O primeiro objetivo da encíclica do Papa João Paulo II Centesimus Annus, celebrando os 100 anos da publicação da Rerum Novarum pelo Papa Leão XIII, foi mostrar a fecundidade desta encíclica voltando, portanto, ao passado. “O ponto de partida é uma breve descrição daquela história, a radicalidade das mudanças políticas e econômico-sociais que se produziram e a divisão da sociedade em duas classes (CA 4). Tudo isto explica a publicação da Rerum Novarum, a sua denúncia da situação e a situação que propõe (CA 5abc)”.
Entre todas as encíclicas papais Rerum Novarum é uma das mais destacadas.
Centesimus Annus enumera as principais contribuições da Rerum Novarum, aplicando-as ao presente: a dignidade do trabalho como chave do texto de Leão XIII (CA 6a), o direito à propriedade privada e a sua relação com o destino universal dos bens (CA 6bc); o direito natural a formar associações (CA 7a), a um salário justo (CA 8), o direito a cumprir os deveres religiosos e a necessidade de descanso festivo (DA 9). No final, como resumo, uma menção da ‘correta concepção da pessoa humana e do seu valor único’ (CA 11c), que já foi adiantada na introdução (CA 3d), serve de conclusão a todo o capítulo” (pp. 177-178).
Onde mais se percebe que o Papa João Paulo II está fazendo uma releitura da Rerum Novarum é “na prioridade que se atribui ao trabalho humano, considerado como ‘chave de leitura do teto leonino’ (CA 6a). É também significativa a forma de interpretar a Rerum Novarum como uma primeira realização do que hoje se chama ‘opção preferencial pelos pobres’ (CA 11a)” (p. 178). Destaca-se ainda o empenho em salientar que a Doutrina Social ‘pertence à sua missão evangelizadora e faz parte essencial da mensagem cristã’ (CA 5e), e que ‘o mundo moderno tem urgente necessidade’ da nova evangelização (CA 5f).
Na Centesimus Annus o Papa João Paulo II destaca a clarividência de Leão XIII em apontar os erros do socialismo: “o seu erro fundamental, que é a sua falsa concepção do homem (CA 13ab); a razão deste erro, que é o seu ateísmo (CA 13 cd); a consequência mais importante de tudo isto, optar pela luta de classe como principal meio de ação para transformar a sociedade (CA 14). A encíclica também descreveu a progressiva reforma da sociedade e do papel do Estado, “que assumiu a dupla tarefa de salvaguardar as condições fundamentais de uma economia livre (CA 15ª) e garantir os direitos dos trabalhadores (CA 15bcd)” (p. 180).

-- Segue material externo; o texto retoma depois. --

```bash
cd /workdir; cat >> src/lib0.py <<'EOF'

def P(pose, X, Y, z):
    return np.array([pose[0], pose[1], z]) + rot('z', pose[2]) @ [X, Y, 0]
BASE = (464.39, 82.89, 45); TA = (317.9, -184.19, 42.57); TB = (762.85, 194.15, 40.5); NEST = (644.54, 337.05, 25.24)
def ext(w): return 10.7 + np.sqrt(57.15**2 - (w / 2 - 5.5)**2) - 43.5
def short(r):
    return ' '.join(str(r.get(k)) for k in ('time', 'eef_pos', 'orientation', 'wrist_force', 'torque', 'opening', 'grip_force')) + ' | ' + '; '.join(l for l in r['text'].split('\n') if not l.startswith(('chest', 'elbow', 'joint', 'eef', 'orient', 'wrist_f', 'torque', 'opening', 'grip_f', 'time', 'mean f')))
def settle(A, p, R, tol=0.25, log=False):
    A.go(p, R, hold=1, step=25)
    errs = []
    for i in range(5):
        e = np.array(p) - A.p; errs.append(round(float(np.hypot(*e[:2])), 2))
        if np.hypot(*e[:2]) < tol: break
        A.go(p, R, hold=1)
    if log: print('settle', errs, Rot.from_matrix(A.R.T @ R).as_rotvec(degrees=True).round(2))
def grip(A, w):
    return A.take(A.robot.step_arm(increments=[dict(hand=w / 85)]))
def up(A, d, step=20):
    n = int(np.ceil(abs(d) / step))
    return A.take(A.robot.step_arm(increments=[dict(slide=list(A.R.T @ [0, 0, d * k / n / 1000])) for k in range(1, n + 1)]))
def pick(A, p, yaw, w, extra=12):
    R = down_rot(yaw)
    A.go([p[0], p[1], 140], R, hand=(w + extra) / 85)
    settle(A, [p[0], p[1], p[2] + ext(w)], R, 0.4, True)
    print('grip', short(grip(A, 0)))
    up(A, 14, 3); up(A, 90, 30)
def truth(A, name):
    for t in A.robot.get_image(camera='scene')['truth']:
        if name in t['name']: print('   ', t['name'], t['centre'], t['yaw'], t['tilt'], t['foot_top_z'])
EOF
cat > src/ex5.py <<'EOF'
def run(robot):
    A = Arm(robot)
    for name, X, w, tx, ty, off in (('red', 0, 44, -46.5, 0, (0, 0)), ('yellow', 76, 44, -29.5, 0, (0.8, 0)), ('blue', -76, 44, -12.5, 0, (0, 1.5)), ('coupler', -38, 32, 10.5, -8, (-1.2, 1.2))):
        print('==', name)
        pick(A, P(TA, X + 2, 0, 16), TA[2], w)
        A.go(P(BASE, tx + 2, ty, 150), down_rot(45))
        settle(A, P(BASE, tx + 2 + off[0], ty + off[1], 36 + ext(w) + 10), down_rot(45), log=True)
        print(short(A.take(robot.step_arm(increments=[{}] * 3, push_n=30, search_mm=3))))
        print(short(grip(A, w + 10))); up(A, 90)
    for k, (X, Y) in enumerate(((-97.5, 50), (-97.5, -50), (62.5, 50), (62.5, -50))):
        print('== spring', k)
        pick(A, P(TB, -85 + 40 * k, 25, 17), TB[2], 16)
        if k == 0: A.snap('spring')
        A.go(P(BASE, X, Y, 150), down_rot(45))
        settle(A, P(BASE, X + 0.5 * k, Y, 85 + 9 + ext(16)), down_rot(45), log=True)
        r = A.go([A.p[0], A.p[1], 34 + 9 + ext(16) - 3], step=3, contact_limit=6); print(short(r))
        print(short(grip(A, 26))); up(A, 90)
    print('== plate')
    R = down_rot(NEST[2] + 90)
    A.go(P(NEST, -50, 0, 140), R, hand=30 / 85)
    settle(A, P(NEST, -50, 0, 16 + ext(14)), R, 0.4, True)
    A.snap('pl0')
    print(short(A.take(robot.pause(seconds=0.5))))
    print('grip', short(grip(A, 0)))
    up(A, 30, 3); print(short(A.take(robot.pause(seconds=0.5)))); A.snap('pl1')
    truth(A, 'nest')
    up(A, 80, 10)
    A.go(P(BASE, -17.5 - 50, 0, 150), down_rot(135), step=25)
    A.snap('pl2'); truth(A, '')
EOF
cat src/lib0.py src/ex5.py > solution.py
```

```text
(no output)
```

João Paulo II também salienta os aspectos negativos da sociedade: “não terem acolhido plenamente o anúncio profético da Rerum Novarum (CA 16b). A falsa concepção da liberdade humana, que deriva daí, explica o ciclo das guerras entre 1914 e 1945 (CA 17), assim como a situação em que fomos vivendo desde 1945, em que a ausência de guerra não significa a existência de uma verdadeira paz (CA 18)” (p. 180). A Centesimus Annus destaca “a incompatibilidade entre a antropologia cristã e a marxista como reflexo de duas posições irreconciliáveis” (p. 181).
A encíclica afirma que o “marxismo parece também ser o responsável principal, e quase único, da tensão entre os blocos, que caracterizou os últimos quarenta anos da história mundial (CA 18b). Ele tem sido a maior ameaça tanto para os países destruídos pela guerra (CA 19 bcd) como para as novas nações descolonizadas (20)” (p. 182). Todas essas afirmações do Papa João Paulo II fazem com que a encíclica do Papa Leão XIII tenha um grande destaque entre os documentos papais, tornando a Rerum Novarum a encíclica mais estudada e atualizada no mundo cristão.
Pe. Antônio Carlos D´Elboux
Pároco da Paróquia Sagrado Coração de Jesus
Saltinho – SP
Referência:
CAMACHO, Ildefonso. Cristãos na Vida Pública. Coimbra, Gráfica de Coimbra, sem ano.